Shayama Sangeet became more popular at the time of Sri Ramkrishna Paramahansa, who was an ardent Kali bhakta/devotee. Ramprasad Sen, Rabindranath Thakur/Tagore, Girishchandra Ghosh, and Swami Vivekananda, Kazi Nazrul Islam, among others, composed numerous Shyama Sangeet. India's national song, 'Vande Maataram'/'Hail to the Mother', whose lyrics were written by Bankimchandra Chatterjee/Chattopadhyay and whose music was composed by Thakur/Tagore, is first and foremost a hymn to Ma Durga which hails the Indian motherland, "Bharat Mata", as being a form of the supreme goddess Durga. Rabindranath Thakur/Tagore's 'Jana Gana Mana', the Indian national anthem, contains a line, "Snehamayee tumi mata", which literally means India is a loving mother ("Bharat mata")... Rabindranath Thakur/Tagore also composed a song which was later picked to be the national anthem of Bangladesh ('Amar Sonar Bangla'/'My golden Bengal') in which he refers to the entirety of Bengal (undivided Bengal; the song was written before the partition of West Bengal and Bangladesh) as being a segment of the body of the supreme mother.

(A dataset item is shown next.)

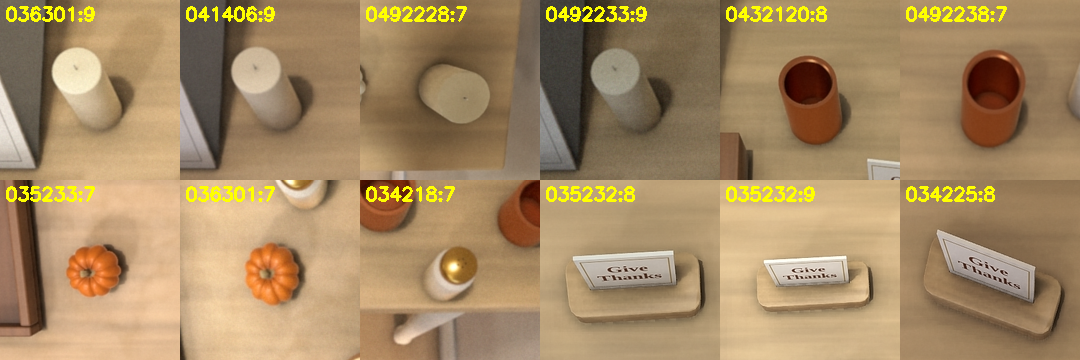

Generally, all music dedicated to goddess Mother Kali is called 'Shyama Sangeet' in Bengali. Two famous singers of this Bengali Shyama Sangeet are Pannalal Bhattacharya and Dhananjay Bhattacharya. Pannalal Bhattacharya's elder brother Prafulla Bhattacharya and middle brother Dhananjay Bhattacharya were the first music teachers of saint artist Pannalal Bhattacharya. Dhananjay Bhattacharya stopped singing devotional songs after finding the devotional spirit in his brother Pannalal. However, after the demise of Pannalal Bhattacharya, he contributed again in Bengali music with many devotional songs by his sweet, melodious voice.